There has previously been research into why renters report feeling lonely more often than people who own their homes. Several reasons were cited including a lack of connection with the community. When questioned, those who never chat with their neighbours were more likely to feel lonely and the general lack of connection with other people plays a big part in loneliness.

Addressing the needs of people today and into the future is the Build to Rent sector, forward thinking development that addresses how we can live with one another in a much more friendly environment. As renting increasingly becomes the norm, smart design and planning will be needed to ensure people enjoy where they live and give them the opportunity to engage with their neighbours to feel less lonely.
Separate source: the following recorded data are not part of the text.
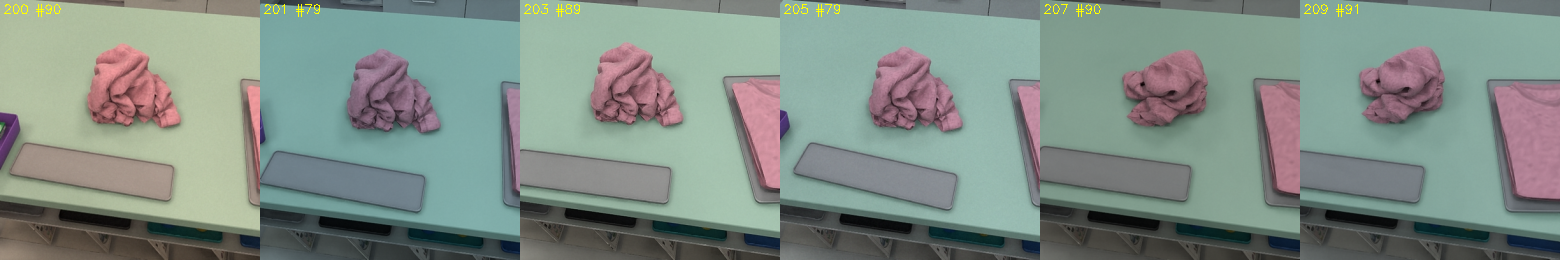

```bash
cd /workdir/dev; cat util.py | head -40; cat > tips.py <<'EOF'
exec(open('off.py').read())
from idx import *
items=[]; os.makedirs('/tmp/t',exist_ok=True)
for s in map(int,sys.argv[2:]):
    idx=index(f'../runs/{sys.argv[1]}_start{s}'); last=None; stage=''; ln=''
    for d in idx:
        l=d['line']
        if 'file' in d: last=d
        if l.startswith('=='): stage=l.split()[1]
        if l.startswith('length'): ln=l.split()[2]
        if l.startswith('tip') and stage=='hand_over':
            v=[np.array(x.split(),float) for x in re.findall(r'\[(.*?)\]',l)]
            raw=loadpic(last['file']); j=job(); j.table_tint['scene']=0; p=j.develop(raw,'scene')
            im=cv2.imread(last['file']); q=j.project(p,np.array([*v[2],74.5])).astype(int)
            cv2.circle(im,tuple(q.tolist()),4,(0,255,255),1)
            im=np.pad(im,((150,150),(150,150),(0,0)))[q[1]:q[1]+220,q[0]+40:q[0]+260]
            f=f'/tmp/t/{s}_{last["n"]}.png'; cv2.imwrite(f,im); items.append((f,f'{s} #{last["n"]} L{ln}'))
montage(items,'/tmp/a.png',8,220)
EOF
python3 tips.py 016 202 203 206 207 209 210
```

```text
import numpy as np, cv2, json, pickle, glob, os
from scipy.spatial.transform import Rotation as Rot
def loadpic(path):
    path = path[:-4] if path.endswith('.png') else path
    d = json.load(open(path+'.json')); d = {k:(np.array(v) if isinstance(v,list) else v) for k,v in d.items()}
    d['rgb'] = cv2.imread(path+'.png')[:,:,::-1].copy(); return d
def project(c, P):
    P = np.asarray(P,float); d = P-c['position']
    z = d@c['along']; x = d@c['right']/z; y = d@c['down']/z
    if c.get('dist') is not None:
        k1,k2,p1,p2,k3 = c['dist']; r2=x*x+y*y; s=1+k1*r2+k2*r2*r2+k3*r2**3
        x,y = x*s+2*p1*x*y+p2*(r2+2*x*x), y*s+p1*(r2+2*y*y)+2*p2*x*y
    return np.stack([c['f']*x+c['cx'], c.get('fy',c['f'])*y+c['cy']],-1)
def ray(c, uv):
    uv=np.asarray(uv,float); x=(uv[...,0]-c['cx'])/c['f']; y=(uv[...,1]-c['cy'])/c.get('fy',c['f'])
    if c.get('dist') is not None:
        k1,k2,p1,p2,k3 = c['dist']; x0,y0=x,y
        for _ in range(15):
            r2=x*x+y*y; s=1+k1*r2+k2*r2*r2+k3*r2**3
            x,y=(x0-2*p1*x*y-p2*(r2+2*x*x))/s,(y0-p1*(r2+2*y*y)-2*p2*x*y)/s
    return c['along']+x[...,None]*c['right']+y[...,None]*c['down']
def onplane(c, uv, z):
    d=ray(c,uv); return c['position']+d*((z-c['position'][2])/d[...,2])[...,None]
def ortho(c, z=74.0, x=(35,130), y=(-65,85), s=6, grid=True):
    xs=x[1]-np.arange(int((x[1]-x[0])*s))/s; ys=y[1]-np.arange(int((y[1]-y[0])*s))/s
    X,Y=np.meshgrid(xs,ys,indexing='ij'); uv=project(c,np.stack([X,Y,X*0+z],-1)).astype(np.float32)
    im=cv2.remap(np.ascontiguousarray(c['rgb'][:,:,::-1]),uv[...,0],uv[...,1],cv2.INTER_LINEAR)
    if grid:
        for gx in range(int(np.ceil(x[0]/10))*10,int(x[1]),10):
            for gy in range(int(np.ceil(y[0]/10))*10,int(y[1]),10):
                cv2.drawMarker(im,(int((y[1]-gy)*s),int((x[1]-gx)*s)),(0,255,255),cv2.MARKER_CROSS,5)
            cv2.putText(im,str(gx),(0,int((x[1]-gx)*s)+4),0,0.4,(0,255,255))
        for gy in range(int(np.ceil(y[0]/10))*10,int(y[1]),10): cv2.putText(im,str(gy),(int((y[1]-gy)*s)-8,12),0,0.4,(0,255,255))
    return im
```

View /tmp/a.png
The chronic shortage of good quality housing in the UK has led to a boom in Build to Rent. To support this rapidly expanding sector, Love to Rent, the first and leading digital marketing platform exclusively for the Build to Rent sector, has grown in popularity leading to the first Build to Rent Awards 2023. There are eleven categories to enter, including ‘Social Value Impact in BTR’, an award that will highlight organisations who have been bold in making sure that positive social value is at the core of the development, ensuring residents feel part of the community, thereby easing loneliness and feelings of isolation.

“This new research supports the conversations that the Build to Rent sector has been having for many years,” says Love to Rent Founder Anne-Marie Brown “Helping people to interact with their neighbours is not just crucial to their health, but it also affects their engagement in the workplace and wider community cohesion.”

The bedrock of Build to Rent developments is excellent communal spaces. This can be anything from co-working areas, fitness centres, shared dining rooms, libraries, rooftop terraces and gardens. “These shared spaces foster a sense of community allowing people to co-habit rather than just co-exist,” adds Anne-Marie Brown. “To further engage customers, many Build to Rent developments have on-site teams to connect residents through social events and are utilising technology to enable tenants to communicate based on shared interests and activities.”


Addressing the issues surrounding loneliness is clearly paying off. People are 62% more likely to renew their tenancies if they have seven or more friends in their building. Anne-Marie Brown concludes: “Being part of a community gives us a sense of belonging. In fact, as humans, it isn’t a luxury, it is a necessity to our health, well-being and the society at large. The more we talk openly about the issues surrounding loneliness, the more we can create housing that addresses these needs.”